Zoobesuch

Im Zoo ist der Mensch nicht das hellste Licht auf der Torte. Die Kolumne „Times mager“.
Wer am Vorabend zu lange über künstliche Intelligenz und Harry Harlows Experimente mit Rhesusaffenkindern geredet hat, muss am nächsten Tag in den Zoo gehen. Zu seinesgleichen.
Im Zoo hat sich vieles verändert seit dem letzten Besuch, der lange zurückliegt. Aber nach wie vor schauen hier die Lebendigen einander in die Augen. Die Umstände sind asymmetrisch.

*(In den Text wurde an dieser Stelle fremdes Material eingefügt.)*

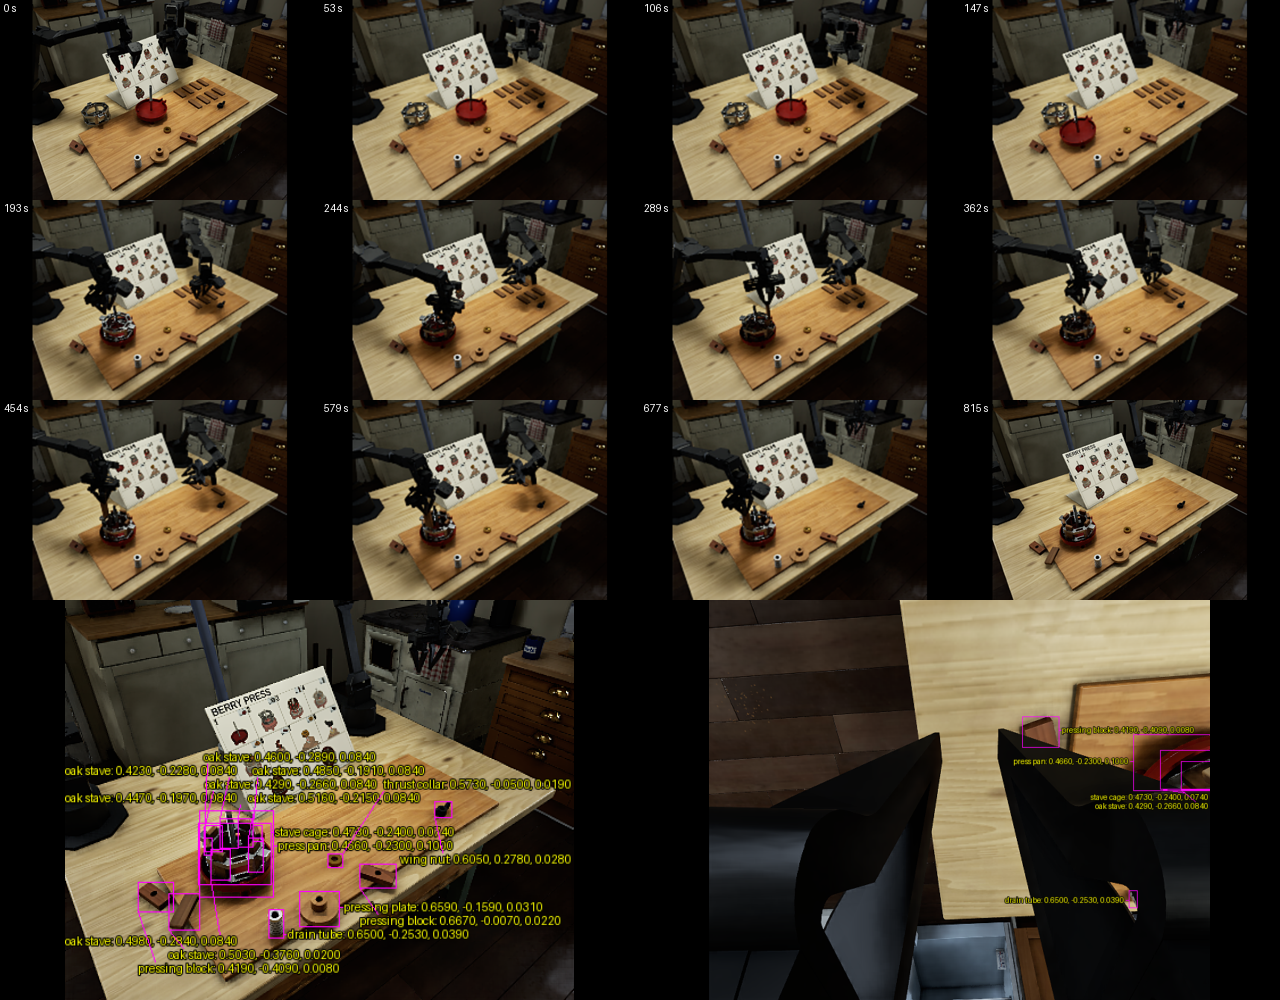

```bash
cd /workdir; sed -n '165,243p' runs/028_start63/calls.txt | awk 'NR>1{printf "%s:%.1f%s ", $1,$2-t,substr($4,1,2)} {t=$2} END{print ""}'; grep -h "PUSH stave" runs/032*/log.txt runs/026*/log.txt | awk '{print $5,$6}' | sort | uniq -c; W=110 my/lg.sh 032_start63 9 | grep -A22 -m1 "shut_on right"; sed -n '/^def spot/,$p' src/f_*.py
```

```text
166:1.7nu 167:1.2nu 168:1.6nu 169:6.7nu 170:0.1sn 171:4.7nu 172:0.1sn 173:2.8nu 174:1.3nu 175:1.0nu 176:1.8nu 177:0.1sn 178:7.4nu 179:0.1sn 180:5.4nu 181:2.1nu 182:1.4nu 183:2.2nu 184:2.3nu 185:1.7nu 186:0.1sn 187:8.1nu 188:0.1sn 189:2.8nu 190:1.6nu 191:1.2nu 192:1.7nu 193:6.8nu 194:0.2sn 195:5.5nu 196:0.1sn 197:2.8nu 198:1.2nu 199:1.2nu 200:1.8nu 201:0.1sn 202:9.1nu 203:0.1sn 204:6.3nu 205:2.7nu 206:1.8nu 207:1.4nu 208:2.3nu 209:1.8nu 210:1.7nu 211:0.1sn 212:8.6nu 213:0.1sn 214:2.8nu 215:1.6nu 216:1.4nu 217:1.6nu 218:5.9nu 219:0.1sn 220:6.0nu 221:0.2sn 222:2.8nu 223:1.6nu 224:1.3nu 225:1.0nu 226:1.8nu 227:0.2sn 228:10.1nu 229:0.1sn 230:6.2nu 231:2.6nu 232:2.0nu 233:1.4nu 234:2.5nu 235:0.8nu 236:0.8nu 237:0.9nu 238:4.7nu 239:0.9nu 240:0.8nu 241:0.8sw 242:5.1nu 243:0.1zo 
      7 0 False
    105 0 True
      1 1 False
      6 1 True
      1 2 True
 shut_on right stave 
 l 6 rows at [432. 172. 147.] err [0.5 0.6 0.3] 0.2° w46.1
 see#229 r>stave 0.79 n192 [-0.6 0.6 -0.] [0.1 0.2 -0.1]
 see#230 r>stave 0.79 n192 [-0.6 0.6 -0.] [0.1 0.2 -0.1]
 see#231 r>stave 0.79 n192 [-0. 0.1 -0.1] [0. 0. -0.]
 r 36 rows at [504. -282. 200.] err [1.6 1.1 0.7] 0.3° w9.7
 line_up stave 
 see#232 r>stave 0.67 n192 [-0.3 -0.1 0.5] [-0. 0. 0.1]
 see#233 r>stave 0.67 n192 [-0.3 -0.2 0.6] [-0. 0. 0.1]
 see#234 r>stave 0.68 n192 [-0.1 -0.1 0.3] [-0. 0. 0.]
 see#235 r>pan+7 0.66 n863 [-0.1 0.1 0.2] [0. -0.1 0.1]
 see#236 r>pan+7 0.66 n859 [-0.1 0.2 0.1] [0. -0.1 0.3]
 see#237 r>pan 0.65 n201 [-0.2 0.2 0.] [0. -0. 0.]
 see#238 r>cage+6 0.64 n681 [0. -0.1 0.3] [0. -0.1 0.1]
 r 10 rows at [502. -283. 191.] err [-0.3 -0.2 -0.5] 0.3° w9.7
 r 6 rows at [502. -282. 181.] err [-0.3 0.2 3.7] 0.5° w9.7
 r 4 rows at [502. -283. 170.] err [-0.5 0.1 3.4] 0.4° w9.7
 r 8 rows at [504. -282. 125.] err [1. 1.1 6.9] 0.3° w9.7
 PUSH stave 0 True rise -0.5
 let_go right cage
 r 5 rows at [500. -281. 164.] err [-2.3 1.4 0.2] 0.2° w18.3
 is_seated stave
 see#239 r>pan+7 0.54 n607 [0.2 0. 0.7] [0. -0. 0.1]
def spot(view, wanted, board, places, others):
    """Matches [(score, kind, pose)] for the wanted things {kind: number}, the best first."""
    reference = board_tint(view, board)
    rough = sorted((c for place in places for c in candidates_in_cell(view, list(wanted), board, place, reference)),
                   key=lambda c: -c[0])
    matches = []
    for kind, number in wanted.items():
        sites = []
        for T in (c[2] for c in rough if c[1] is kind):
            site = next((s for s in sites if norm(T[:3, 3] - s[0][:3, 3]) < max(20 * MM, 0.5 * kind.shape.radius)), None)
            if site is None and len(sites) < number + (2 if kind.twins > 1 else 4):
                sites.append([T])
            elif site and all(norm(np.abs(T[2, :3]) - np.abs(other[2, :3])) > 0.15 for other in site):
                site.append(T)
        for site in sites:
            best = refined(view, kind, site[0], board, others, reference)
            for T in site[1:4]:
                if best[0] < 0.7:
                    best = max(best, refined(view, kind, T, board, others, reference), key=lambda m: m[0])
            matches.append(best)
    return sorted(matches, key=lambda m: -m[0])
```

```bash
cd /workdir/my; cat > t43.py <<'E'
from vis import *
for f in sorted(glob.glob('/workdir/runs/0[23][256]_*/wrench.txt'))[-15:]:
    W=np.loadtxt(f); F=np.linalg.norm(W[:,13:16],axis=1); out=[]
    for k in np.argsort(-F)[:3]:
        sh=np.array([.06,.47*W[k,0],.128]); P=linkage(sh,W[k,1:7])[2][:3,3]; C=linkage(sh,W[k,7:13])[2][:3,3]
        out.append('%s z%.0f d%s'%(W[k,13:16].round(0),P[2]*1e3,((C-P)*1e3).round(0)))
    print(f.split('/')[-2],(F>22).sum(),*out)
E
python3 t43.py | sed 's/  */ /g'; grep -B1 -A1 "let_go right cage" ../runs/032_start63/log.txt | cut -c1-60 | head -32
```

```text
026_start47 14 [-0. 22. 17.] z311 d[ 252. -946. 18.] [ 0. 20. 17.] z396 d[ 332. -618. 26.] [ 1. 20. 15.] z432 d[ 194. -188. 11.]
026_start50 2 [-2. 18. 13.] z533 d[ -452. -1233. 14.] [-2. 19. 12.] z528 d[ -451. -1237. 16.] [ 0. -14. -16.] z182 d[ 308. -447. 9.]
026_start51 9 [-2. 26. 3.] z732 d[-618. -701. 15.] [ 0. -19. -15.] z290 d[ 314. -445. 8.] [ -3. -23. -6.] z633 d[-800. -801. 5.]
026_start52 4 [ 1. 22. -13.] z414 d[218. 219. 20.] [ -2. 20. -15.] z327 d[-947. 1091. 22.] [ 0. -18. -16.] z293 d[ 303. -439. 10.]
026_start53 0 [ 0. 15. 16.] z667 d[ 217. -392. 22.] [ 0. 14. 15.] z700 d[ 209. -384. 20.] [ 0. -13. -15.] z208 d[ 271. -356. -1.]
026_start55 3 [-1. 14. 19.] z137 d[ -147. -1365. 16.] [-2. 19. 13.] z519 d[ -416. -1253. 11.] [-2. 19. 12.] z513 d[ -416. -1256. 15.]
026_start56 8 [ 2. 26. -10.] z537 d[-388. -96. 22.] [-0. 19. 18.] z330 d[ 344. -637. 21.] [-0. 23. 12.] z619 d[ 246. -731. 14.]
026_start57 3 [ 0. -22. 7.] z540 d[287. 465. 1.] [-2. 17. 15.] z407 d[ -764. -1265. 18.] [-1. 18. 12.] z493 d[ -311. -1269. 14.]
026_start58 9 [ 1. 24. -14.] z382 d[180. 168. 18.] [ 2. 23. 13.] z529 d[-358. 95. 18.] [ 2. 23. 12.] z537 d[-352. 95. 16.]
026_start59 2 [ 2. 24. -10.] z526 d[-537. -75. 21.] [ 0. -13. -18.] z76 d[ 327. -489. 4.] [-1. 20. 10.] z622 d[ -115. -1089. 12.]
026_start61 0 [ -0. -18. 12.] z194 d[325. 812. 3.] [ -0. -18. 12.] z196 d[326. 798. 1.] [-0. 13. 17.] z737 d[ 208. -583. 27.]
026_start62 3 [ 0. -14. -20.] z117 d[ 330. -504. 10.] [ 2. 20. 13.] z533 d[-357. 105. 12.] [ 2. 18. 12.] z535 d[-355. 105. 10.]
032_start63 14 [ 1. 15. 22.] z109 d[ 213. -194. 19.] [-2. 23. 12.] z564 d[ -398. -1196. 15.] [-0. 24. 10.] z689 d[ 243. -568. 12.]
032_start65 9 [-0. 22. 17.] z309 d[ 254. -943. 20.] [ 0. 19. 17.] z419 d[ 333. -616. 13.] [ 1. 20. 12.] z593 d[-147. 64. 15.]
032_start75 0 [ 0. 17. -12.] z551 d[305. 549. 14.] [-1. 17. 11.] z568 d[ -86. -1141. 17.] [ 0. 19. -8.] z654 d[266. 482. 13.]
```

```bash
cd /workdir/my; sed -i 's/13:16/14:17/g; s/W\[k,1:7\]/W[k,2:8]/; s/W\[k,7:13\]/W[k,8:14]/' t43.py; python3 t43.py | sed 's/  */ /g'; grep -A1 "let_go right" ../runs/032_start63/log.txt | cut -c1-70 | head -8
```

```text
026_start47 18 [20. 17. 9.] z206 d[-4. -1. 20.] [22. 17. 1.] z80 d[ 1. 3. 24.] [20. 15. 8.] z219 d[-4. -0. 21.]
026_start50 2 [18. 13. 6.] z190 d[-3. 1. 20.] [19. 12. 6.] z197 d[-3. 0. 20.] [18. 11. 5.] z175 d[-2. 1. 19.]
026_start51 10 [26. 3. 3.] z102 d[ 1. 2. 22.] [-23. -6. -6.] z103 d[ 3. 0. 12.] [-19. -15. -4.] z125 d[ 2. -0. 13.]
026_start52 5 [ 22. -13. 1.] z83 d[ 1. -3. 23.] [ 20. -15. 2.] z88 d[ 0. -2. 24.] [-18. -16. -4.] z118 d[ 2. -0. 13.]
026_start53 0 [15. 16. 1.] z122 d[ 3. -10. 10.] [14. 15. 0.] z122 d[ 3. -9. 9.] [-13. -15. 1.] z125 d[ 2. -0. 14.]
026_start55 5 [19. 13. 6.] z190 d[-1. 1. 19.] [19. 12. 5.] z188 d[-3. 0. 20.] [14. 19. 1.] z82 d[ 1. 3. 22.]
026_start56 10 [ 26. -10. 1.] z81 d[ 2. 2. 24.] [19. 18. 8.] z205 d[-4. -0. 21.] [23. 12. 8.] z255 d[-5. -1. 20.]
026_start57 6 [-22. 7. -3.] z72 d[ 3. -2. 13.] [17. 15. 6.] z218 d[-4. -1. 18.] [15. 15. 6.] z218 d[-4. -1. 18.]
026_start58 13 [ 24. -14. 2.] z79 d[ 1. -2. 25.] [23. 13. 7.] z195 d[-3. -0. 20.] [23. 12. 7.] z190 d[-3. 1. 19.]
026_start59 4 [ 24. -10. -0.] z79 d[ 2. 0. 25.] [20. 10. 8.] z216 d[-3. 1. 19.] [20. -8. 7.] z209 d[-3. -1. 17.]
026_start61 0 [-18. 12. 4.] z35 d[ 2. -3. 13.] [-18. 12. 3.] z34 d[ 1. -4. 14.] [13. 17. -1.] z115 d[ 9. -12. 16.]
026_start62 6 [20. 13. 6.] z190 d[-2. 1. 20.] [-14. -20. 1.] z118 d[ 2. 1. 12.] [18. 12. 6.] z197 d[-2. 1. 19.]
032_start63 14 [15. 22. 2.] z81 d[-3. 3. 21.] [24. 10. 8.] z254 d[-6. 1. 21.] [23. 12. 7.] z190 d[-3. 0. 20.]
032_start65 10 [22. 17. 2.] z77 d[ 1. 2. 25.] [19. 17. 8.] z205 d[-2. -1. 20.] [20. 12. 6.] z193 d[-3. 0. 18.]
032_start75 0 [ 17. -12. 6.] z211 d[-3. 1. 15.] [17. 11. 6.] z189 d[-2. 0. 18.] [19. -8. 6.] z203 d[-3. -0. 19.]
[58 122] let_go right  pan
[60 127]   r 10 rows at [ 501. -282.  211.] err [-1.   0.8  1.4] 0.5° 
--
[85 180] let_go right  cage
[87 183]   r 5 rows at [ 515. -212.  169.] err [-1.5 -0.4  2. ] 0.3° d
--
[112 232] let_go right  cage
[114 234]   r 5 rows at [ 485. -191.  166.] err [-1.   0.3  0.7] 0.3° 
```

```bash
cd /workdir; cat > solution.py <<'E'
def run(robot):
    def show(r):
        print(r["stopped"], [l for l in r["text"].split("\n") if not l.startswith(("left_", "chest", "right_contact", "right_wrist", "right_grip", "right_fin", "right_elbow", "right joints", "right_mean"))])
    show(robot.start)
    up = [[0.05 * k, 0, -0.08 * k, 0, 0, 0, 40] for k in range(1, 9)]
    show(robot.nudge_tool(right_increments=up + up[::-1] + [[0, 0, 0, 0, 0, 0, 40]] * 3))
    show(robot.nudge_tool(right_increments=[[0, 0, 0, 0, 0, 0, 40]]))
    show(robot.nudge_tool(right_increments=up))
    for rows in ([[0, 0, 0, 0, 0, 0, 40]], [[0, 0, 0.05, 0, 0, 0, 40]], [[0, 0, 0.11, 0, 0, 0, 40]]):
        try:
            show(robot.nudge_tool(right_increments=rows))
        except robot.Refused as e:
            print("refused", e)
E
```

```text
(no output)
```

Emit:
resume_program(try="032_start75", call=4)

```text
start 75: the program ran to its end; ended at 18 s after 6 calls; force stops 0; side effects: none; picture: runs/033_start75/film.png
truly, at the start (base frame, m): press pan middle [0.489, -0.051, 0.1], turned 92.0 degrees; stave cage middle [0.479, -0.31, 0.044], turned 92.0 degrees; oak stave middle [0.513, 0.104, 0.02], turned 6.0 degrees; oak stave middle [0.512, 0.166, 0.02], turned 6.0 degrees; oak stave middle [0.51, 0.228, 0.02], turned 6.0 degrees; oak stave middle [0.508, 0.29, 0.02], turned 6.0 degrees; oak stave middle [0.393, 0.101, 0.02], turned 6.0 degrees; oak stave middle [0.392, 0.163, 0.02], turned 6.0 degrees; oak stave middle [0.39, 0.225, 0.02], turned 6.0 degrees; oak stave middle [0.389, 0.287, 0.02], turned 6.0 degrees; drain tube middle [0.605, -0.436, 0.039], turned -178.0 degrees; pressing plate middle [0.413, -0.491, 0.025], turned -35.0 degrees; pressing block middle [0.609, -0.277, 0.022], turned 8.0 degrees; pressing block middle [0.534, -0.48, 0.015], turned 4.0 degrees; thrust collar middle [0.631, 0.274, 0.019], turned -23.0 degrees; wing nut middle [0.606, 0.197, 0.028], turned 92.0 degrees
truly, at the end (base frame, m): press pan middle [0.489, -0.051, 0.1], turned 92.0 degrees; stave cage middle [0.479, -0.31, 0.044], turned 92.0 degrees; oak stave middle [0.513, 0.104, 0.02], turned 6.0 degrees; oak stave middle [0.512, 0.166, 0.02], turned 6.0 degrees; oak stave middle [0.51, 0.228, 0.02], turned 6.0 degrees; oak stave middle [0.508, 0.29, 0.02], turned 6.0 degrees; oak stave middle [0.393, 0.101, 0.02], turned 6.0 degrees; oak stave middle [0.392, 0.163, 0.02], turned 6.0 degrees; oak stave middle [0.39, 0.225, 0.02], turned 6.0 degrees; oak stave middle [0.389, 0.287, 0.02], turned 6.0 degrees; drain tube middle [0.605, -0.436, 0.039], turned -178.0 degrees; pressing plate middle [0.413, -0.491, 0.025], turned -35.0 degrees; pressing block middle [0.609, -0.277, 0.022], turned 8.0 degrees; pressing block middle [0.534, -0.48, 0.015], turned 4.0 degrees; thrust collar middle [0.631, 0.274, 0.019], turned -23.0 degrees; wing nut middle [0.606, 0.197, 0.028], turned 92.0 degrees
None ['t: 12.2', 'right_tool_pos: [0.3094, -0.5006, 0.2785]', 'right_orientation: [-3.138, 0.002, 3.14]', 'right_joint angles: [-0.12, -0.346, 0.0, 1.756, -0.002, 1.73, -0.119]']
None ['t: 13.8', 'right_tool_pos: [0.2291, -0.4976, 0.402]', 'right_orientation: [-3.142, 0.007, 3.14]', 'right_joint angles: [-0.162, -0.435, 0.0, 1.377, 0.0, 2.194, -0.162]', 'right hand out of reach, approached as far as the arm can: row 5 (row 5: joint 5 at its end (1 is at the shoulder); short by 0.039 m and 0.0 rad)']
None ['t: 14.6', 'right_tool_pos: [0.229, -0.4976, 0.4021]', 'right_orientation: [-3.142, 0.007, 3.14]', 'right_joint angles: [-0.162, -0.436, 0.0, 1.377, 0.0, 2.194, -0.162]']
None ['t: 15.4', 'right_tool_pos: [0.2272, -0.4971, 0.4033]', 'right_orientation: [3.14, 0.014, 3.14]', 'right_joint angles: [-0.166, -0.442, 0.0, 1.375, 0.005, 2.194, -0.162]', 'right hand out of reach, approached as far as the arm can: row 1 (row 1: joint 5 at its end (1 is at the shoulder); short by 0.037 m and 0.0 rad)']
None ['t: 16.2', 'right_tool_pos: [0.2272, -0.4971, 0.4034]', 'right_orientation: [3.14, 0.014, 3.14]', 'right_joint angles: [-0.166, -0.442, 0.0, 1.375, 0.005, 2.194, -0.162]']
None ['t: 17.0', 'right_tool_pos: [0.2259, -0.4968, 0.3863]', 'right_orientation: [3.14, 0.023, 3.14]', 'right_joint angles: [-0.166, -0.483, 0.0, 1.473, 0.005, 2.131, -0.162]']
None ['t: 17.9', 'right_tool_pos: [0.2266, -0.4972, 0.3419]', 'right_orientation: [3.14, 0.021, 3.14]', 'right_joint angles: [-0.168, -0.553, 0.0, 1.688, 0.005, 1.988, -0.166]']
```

Als es jedoch gewittert und alle Welt, sofern sie noch nicht drin ist, ins Affenhaus eilt, ist es ein gemeinsames Schnattern und Quietschen, wenn Blitz und Donner herniedergehen. Die meisten Anwesenden essen gerne Bananen, tätscheln ihre Kinder und hätten es gerne einmal, dass die Kinder nicht so an ihnen hingen. Das tun die Kinder aber.
Es ist relevant, dass die einen danach ihrer Wege gehen können und die anderen nicht. Fast hat man das aus dem Blick verloren.
Es gibt Tiere, für die ein Zoo eine individuelle Katastrophe sein muss. Andere zeigen auch hinter Gittern ihre Überlegenheit. Verstecken sich in einem läppisch dekorierten Glaskasten so gut, dass sie entweder erst nach zehn Minuten zu entdecken sind oder gar nicht. Die Schlange, die nach zehn Minuten zu entdecken ist, liegt genau in der Mitte der Vitrine, es ist nicht zu glauben. Sie hätte unsereinen aufgegessen, bevor wir sie gefunden hätten. Die Schlange, die nicht zu entdecken ist, beunruhigt die, die beharrlich sind. Im Zoo ist man allerdings nicht beharrlich, es ist ein Stromern auf engem oder weniger engem Raum, und außerdem sind alle Anwesenden ständig mit Essen und Trinken beschäftigt. Den Stoffwechsel haben wir alle gemeinsam, aber der Mensch ist nicht das hellste Licht auf der Torte. Im Dunkeln sieht er nichts, im Wasser ertrinkt er, im Schlamm versinkt er, in der Wüste macht er schlapp, der Tiger schnappt ihn, die Hyäne hetzt ihn, der Affe haut ihn, das Nashorn spießt ihn, die Schlange würgt ihn. Die Giraffe überholt ihn. Die Maus entwischt ihm. Dem Marabu ist er egal, obwohl er so lieb zu ihm hinschaut, also der Mensch zum Marabu. Dass die süßen Ottern zuschnappen, verdeutlicht eine Illustration, auf der zu sehen ist, wie riesige Zähne gleich in den verblödet hingehaltenen Finger beißen werden. Trotzdem wollen da schon wieder welche füttern. Nichts wie weg.
Aus den Experimenten von Harry Harlow ging hervor, dass die Affen bei der Wahl zwischen einer Affenmutterattrappe mit einem weichen Handtuch drum herum und einer Affenmutterattrappe ohne Handtuch, dafür aber mit Milchausgabe, stets die Handtuchvariante bevorzugten. Schnell ein wenig getrunken, dann wieder zum Handtuch. Eigentlich wollten sie ohnehin zurück zum Tierpfleger. Leben will zu Leben, auch wenn die anderen Lumpen sind, Menschen, wir.